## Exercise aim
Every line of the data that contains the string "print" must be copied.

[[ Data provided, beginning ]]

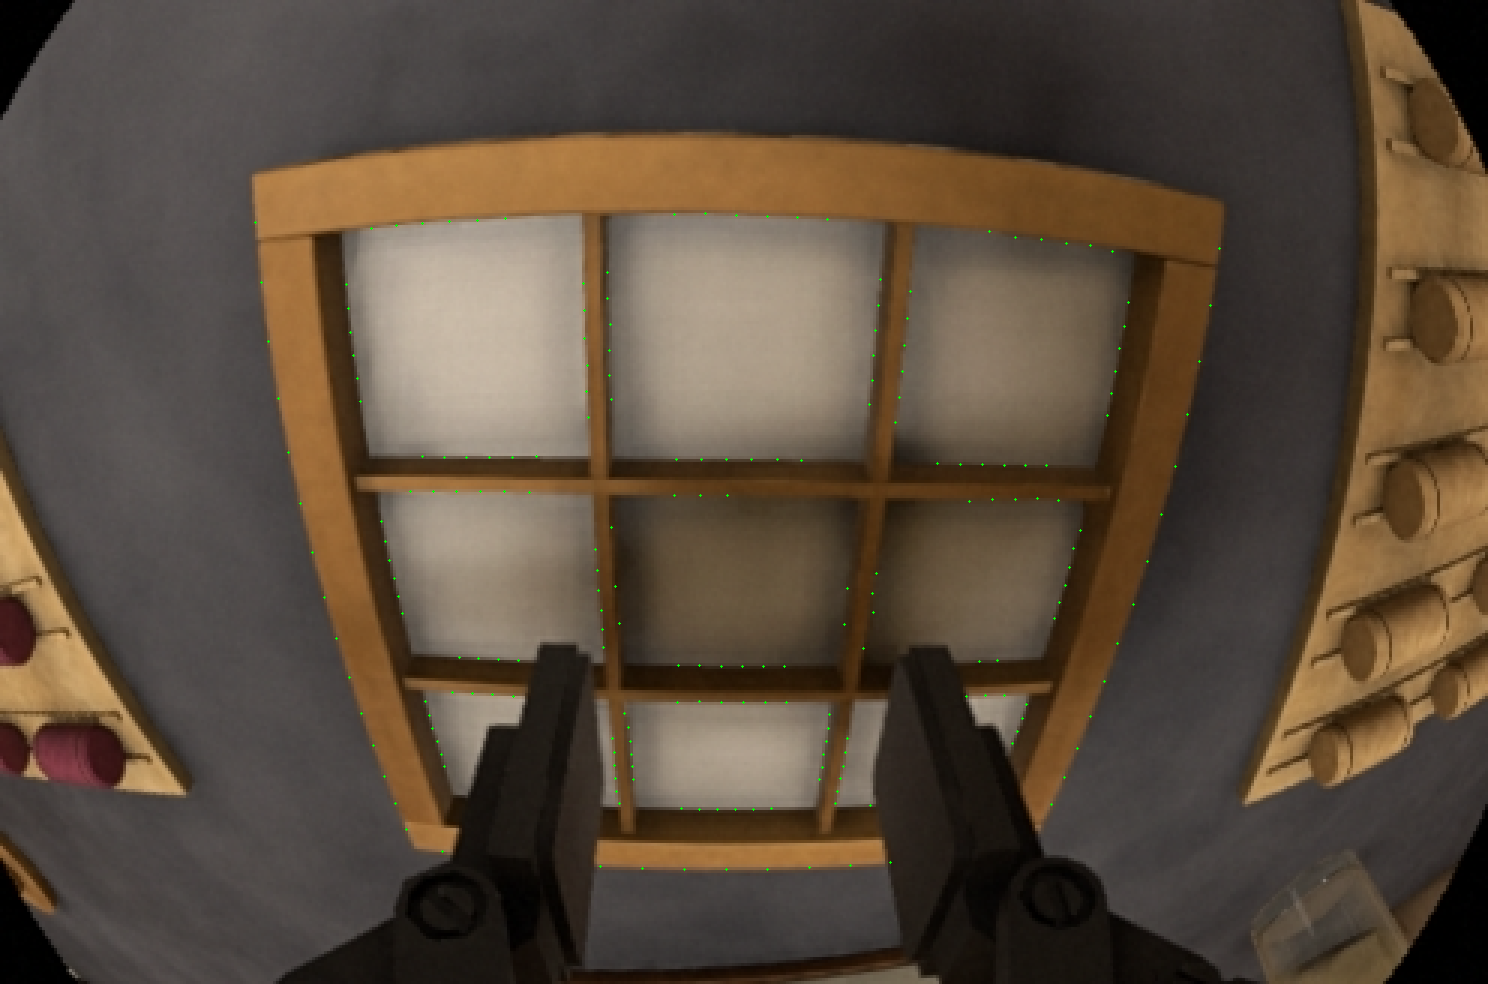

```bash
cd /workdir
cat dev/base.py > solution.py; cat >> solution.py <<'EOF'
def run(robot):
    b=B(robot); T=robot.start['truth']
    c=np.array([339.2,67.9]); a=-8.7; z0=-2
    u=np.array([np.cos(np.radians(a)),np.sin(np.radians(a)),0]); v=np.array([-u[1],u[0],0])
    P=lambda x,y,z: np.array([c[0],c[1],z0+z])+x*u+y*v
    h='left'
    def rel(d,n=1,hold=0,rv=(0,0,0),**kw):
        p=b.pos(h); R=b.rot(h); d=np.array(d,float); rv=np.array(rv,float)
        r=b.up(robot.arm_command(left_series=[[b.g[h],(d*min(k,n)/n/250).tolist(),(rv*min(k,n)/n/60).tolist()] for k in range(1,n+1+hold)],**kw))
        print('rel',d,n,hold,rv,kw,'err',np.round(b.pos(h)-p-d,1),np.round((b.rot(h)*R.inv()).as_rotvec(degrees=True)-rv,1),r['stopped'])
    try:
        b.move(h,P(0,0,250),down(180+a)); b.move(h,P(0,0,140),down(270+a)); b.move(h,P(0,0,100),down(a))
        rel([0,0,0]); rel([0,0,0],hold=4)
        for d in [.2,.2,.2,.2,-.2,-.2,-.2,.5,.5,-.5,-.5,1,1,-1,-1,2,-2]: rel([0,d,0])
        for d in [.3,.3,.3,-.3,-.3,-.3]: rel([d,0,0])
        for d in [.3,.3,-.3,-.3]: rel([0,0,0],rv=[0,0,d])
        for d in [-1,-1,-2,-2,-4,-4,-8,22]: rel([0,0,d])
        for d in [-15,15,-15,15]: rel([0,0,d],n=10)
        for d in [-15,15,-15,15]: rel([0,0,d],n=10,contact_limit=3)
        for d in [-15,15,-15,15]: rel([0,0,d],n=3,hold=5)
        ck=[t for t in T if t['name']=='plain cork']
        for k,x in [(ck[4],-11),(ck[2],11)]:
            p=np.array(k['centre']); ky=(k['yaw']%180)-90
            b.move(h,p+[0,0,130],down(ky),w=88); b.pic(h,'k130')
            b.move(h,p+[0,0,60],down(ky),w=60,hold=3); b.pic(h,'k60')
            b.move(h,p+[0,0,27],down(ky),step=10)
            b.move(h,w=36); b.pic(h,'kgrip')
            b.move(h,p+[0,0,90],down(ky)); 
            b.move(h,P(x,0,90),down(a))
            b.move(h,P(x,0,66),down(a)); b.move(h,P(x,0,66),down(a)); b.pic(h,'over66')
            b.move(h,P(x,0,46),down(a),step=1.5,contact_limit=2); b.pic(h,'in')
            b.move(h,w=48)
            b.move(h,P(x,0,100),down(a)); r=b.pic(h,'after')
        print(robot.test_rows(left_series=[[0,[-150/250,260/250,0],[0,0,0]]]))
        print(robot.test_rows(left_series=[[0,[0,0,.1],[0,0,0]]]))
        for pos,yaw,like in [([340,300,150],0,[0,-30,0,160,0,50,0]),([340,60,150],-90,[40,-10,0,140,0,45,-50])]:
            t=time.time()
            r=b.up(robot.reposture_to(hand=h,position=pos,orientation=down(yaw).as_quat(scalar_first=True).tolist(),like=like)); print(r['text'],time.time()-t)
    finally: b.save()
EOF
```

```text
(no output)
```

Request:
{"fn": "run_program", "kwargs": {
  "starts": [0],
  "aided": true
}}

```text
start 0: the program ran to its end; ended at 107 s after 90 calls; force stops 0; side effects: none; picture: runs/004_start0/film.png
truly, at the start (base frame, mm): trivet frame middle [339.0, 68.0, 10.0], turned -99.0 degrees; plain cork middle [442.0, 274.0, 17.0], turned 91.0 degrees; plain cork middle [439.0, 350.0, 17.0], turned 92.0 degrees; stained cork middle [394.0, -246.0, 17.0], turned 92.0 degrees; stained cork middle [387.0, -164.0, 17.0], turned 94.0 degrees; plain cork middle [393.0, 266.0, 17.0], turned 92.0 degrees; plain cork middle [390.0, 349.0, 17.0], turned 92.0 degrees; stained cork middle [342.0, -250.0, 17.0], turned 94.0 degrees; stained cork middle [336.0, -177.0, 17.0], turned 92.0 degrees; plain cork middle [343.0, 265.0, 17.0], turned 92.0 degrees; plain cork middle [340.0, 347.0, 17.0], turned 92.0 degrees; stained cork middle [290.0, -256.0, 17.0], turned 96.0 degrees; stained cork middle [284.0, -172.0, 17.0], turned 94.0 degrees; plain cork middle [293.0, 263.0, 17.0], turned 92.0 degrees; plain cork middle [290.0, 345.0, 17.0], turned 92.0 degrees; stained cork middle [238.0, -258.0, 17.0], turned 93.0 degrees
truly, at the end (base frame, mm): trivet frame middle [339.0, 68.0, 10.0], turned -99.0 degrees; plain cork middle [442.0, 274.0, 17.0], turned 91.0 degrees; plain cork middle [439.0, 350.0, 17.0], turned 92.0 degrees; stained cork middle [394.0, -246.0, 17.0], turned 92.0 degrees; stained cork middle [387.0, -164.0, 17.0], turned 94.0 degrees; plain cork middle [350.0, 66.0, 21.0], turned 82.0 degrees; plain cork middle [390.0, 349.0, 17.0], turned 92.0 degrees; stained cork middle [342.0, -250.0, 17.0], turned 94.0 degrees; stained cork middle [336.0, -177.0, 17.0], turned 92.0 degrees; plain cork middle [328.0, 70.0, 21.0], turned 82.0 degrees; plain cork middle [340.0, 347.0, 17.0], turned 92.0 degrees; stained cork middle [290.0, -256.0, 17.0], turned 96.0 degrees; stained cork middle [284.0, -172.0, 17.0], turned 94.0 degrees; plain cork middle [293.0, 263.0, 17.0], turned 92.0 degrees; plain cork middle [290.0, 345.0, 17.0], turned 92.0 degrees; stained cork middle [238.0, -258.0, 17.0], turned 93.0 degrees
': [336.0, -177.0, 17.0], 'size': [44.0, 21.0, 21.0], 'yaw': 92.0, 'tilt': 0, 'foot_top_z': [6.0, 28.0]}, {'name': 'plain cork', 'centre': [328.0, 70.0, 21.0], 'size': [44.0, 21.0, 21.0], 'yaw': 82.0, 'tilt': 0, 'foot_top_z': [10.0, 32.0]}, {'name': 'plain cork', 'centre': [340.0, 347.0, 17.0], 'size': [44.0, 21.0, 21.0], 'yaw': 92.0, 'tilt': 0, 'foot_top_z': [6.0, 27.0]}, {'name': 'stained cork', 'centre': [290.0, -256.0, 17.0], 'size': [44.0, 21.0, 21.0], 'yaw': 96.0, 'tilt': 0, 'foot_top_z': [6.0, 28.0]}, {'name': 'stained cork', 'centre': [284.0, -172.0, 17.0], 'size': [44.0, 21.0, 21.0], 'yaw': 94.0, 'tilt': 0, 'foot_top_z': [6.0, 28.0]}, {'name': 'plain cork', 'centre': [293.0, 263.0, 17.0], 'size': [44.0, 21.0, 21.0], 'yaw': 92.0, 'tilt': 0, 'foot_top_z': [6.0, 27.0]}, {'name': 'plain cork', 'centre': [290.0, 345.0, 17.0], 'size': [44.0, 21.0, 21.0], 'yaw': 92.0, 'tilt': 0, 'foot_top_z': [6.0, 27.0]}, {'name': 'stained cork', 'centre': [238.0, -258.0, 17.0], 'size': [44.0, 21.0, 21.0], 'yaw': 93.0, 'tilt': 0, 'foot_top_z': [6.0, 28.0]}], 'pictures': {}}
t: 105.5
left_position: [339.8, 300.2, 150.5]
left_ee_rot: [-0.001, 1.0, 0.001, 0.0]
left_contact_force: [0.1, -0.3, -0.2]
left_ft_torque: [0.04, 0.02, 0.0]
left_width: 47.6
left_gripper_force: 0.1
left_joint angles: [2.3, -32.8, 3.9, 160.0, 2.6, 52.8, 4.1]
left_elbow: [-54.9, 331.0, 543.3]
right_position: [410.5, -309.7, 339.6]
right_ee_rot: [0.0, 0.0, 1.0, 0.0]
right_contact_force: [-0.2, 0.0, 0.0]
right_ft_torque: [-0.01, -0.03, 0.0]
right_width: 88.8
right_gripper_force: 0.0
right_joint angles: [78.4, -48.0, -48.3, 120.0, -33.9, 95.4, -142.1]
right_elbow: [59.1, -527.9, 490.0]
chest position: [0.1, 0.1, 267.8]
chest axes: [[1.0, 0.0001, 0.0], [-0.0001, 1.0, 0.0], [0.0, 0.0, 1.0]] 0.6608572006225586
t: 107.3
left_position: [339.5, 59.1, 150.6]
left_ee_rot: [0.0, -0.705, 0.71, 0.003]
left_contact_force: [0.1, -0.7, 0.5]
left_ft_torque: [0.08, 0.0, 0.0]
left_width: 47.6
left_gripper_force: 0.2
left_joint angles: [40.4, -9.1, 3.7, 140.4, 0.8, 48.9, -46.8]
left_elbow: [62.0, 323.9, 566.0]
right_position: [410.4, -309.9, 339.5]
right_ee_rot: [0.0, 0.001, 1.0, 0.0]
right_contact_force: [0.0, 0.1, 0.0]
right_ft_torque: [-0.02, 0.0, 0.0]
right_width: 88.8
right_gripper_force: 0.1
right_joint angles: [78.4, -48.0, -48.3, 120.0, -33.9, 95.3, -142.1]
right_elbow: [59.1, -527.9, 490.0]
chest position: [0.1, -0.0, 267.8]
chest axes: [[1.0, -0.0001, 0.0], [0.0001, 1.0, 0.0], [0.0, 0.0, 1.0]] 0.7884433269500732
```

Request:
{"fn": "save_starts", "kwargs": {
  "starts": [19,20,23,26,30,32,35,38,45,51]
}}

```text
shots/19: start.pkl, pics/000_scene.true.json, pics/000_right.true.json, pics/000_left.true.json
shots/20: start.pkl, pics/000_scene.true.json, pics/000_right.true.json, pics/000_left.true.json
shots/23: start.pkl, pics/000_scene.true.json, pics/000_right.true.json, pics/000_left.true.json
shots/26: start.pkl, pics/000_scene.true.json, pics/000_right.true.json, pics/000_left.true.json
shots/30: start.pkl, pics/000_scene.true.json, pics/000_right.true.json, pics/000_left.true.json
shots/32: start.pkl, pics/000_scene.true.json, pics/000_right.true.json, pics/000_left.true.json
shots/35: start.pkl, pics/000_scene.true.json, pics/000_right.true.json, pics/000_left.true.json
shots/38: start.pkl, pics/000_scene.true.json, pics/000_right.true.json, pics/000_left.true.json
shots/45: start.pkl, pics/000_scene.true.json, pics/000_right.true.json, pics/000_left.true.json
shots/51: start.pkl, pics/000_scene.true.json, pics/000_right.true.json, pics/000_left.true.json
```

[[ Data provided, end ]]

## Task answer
        print('rel',d,n,hold,rv,kw,'err',np.round(b.pos(h)-p-d,1),np.round((b.rot(h)*R.inv()).as_rotvec(degrees=True)-rv,1),r['stopped'])
        print(robot.test_rows(left_series=[[0,[-150/250,260/250,0],[0,0,0]]]))
        print(robot.test_rows(left_series=[[0,[0,0,.1],[0,0,0]]]))
            r=b.up(robot.reposture_to(hand=h,position=pos,orientation=down(yaw).as_quat(scalar_first=True).tolist(),like=like)); print(r['text'],time.time()-t)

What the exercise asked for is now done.